La relación entre Argentina y Brasil atraviesa uno de sus momentos de mayor tensión luego de las declaraciones del presidente Javier Milei contra su par brasileño, Luiz Inácio Lula da Silva. Consultado por la prensa sobre los insultos que recibió del mandatario argentino, el jefe de Estado brasileño eligió responder con ironía y restarle importancia al episodio.
«¿Quién es ese tipo?», respondió Lula cuando un periodista le pidió su opinión sobre los dichos de Milei, durante una actividad oficial previa a la recepción del presidente de Corea del Sur, Lee Jae-myung. La frase provocó risas entre los presentes y marcó la primera reacción pública del mandatario brasileño frente a las expresiones del líder libertario.
Las declaraciones de Milei profundizaron el conflicto diplomático entre ambos países. Como consecuencia, el gobierno de Brasil convocó a consultas a su embajador en Argentina, Julio Bitelli, quien permanece en Brasilia sin fecha confirmada para su regreso. Al mismo tiempo, el embajador argentino en Brasil, Daniel Raimondi, fue citado por el Palacio de Itamaraty para brindar explicaciones.
Los dichos de Milei
El sábado, Javier Milei participó en Brasil del lanzamiento de la candidatura presidencial de Flavio Bolsonaro, hijo del exmandatario Jair Bolsonaro, con vistas a las elecciones de octubre.

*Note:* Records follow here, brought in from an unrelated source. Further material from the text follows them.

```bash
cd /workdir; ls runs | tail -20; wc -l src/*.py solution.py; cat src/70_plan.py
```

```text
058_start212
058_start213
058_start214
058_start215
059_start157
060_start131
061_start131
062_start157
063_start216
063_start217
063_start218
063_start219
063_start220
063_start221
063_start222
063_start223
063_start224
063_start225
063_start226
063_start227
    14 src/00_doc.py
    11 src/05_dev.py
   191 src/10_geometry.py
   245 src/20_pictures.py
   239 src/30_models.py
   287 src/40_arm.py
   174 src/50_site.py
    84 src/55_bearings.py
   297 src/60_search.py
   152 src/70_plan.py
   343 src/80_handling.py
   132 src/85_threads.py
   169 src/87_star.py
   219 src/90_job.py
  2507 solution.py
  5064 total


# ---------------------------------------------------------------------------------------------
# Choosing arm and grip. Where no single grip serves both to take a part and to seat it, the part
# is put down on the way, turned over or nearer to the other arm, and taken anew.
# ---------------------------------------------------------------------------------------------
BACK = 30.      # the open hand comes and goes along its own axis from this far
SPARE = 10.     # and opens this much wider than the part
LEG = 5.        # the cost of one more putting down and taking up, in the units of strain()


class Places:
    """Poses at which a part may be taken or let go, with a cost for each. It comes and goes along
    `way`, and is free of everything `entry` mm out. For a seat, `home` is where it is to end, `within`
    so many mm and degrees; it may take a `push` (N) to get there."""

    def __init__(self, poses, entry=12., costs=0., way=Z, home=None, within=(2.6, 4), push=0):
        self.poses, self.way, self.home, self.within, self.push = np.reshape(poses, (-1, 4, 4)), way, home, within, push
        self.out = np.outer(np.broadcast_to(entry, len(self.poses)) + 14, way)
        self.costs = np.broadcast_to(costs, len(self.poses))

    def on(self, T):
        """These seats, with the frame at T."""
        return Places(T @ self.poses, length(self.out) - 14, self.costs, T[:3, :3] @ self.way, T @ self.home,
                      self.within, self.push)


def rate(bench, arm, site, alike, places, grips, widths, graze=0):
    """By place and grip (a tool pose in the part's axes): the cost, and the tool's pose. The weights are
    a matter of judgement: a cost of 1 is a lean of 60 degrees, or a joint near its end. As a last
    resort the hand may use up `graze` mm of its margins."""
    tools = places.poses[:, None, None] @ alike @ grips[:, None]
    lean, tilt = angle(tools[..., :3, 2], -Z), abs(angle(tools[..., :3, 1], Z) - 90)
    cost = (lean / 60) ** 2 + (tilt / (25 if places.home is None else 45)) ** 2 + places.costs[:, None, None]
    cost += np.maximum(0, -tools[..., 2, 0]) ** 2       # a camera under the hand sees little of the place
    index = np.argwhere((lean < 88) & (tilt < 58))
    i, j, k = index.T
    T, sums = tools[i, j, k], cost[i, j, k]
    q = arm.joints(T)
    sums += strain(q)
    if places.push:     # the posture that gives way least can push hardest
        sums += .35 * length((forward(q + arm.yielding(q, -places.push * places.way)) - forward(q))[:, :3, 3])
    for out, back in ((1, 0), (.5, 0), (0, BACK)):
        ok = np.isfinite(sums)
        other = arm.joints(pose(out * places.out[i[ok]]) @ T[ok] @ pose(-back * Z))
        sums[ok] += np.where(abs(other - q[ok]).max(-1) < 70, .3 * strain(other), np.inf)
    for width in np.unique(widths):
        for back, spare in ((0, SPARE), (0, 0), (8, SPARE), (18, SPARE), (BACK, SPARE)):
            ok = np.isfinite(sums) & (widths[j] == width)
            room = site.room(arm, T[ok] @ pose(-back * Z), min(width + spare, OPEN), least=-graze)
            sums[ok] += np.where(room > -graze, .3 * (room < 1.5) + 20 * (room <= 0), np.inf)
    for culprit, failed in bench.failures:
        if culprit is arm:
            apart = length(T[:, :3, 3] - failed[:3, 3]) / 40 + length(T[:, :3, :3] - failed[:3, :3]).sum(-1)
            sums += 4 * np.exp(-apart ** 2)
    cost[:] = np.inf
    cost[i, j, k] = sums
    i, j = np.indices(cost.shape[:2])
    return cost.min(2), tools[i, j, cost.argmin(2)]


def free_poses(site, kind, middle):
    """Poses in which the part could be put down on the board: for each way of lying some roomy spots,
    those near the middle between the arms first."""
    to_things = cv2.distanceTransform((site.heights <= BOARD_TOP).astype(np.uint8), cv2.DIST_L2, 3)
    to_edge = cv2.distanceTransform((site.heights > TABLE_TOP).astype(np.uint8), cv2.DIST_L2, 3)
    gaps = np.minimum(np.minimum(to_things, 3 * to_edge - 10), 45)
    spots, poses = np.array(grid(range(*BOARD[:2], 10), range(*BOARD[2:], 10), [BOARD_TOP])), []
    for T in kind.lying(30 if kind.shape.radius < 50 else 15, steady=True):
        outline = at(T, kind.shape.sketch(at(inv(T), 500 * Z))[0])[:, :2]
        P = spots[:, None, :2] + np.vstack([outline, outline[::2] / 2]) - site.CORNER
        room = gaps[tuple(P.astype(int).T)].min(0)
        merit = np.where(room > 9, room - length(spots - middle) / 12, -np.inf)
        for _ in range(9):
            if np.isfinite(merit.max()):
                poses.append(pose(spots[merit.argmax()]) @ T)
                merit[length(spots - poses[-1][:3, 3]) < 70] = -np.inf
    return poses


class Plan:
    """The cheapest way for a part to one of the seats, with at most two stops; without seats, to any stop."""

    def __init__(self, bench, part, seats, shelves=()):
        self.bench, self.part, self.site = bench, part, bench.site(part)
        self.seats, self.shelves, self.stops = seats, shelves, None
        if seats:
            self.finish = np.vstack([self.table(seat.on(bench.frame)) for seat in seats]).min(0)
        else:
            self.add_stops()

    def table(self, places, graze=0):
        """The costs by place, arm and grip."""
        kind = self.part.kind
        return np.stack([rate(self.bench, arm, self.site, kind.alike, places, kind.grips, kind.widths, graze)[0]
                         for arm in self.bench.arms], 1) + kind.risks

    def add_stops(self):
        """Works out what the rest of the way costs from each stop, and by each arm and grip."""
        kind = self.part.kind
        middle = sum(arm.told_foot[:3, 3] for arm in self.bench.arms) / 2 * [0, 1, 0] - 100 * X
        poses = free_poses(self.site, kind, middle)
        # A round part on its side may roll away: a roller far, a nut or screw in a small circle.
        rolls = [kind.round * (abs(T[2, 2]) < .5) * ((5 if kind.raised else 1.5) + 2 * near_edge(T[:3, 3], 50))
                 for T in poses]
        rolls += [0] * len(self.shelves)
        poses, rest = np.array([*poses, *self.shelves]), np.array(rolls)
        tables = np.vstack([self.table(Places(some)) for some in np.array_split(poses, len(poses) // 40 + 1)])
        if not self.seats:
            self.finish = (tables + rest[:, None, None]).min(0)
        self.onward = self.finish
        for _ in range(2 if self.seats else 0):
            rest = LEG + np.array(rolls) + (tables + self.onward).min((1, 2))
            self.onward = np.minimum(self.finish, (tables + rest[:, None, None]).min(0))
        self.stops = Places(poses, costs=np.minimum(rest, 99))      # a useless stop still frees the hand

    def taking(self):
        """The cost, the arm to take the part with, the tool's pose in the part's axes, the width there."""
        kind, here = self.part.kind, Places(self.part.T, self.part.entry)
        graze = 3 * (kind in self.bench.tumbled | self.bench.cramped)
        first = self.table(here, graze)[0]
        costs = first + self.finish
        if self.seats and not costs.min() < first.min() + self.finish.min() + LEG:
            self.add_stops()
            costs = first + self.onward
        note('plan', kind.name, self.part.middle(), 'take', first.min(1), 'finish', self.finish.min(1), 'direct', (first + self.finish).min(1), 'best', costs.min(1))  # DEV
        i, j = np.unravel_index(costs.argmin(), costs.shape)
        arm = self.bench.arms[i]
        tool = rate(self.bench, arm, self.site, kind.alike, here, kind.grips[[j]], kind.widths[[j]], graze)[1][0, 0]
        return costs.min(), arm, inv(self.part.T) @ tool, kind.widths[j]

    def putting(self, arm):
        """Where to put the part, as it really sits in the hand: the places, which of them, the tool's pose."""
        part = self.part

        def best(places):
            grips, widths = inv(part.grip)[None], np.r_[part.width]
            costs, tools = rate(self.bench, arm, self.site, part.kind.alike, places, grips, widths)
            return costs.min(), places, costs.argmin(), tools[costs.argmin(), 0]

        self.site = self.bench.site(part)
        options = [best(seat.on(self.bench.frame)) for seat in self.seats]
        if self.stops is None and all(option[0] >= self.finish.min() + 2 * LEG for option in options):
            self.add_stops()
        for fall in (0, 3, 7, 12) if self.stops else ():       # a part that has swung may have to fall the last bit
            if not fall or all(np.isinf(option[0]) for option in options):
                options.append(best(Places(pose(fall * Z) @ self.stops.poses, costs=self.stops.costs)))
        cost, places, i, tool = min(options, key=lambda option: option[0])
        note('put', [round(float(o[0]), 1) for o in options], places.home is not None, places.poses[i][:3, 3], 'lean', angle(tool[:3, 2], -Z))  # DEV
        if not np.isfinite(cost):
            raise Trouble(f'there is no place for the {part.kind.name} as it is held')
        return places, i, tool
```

Durante su discurso, el Presidente argentino llamó a respaldar al dirigente opositor y cuestionó duramente al gobierno brasileño. Sin mencionar a Lula por su nombre, lo calificó como «ladrón», «presidiario» y «el zurdo», además de lanzar críticas contra los gobiernos de izquierda de la región.
«Los argentinos somos profetas de un futuro distópico. Hemos vivido las consecuencias de tomar el camino del socialismo hasta el final y hemos visto cómo los zurdos de mierda nos hundieron en la pobreza», afirmó Milei, al advertir que Brasil podría enfrentar una situación similar si no modifica su rumbo político.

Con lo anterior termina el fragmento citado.